Esattamente 40 lunghissimi anni fa, il 23 novembre 1980, alle ore 19:34, per un minuto e mezzo, un terremoto di magnitudo 6.9 ha sconvolto l’Irpinia e la Basilicata: 2.914 morti, 8.848 feriti, 280.000 sfollati.
Oggi – accanto al ricordo doloroso ed eterno dei nostri nonni e dei nostri genitori – questi numeri restano tali, e si prestano, per lo più, ad uso e consumo nelle parate commemorative.
Ma cosa serve realmente alla narrazione di un terremoto lungo 40 anni, che non ha distrutto solo case, strade, chiese, ma ha marchiato almeno tre generazioni?

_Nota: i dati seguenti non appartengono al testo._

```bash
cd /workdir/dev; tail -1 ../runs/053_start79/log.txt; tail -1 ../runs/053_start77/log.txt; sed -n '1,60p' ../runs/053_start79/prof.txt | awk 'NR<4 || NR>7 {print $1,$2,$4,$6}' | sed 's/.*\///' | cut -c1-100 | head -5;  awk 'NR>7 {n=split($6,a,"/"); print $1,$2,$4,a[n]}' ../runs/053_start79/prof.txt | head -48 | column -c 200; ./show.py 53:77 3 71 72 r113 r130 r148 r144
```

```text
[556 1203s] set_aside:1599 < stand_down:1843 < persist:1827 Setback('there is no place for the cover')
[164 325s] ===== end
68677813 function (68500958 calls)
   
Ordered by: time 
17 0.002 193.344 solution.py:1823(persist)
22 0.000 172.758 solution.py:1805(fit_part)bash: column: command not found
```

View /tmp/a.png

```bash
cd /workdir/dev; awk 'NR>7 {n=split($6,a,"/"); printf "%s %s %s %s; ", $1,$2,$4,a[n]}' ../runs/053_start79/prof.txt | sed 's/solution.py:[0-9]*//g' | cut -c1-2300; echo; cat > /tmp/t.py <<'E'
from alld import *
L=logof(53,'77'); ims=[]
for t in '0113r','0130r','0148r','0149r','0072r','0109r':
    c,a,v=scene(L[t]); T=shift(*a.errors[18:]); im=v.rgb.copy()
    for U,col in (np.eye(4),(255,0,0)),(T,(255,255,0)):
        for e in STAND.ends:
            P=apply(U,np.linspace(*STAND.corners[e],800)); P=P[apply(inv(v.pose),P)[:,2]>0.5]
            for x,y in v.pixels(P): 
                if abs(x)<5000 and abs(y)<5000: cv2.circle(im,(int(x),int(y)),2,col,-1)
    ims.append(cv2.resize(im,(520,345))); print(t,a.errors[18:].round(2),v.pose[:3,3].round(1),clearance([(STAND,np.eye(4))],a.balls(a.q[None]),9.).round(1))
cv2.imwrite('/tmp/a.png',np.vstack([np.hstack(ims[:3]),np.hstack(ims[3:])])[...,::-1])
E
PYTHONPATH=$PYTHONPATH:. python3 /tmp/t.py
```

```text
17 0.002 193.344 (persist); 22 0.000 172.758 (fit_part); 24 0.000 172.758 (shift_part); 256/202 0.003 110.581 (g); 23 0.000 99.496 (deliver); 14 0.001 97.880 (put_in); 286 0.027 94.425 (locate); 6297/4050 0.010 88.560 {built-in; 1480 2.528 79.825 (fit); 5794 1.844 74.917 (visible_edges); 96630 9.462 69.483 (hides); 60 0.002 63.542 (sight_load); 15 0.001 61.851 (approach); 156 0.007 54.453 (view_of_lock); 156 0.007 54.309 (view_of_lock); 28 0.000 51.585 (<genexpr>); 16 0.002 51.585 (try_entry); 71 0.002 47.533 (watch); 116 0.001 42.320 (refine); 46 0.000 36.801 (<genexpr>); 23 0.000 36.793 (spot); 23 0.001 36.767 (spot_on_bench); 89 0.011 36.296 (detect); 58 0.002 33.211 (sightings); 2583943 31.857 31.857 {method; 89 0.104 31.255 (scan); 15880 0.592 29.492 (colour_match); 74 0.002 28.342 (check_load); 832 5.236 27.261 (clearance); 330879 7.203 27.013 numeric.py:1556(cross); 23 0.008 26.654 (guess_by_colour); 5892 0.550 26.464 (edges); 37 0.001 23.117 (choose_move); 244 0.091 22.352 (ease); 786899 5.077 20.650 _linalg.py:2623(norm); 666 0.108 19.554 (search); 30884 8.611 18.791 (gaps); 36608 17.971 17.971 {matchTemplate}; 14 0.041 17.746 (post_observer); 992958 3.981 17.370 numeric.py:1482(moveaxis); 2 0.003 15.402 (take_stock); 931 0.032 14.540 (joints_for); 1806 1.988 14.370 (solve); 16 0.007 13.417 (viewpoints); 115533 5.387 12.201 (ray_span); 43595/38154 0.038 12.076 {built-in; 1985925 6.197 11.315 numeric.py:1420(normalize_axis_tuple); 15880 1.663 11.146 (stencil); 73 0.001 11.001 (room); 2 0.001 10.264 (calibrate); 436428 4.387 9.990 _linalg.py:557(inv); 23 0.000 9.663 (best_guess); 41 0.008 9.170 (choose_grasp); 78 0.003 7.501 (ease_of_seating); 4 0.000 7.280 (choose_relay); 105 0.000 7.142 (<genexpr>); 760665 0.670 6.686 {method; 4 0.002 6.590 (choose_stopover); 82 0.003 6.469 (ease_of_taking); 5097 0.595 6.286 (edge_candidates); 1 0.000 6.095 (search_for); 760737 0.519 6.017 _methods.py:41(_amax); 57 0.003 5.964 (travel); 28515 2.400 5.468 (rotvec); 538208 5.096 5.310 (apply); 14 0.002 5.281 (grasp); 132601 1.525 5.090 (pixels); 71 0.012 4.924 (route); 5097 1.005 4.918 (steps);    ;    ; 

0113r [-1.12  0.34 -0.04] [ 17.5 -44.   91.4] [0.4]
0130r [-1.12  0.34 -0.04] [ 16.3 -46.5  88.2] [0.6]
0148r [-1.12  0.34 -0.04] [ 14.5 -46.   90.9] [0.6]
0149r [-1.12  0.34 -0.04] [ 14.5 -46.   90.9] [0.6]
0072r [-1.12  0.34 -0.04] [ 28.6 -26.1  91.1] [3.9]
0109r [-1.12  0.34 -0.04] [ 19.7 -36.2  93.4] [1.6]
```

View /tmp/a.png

Diciamolo subito: non esercizi liturgici. E, al di là di molte speranze spezzate, certamente non serve il continuo piagnisteo, divenuto, forse, nel tempo la vera questione meridionale.
Se c’è una «generazione delle macerie» che ha ereditato gli effetti del sisma, c’è una «generazione terremotata» che queste macerie le ha alimentate e che continua ad alimentare. C’è una generazione che persiste nell’accumulare illusioni e fallimenti.
Quelle macerie politiche che continuano, dannatamente, ad incrementare ritardi nello sviluppo di un territorio che, invece, chiede ed attende risposte. Attende uno scatto finalmente proteso in avanti.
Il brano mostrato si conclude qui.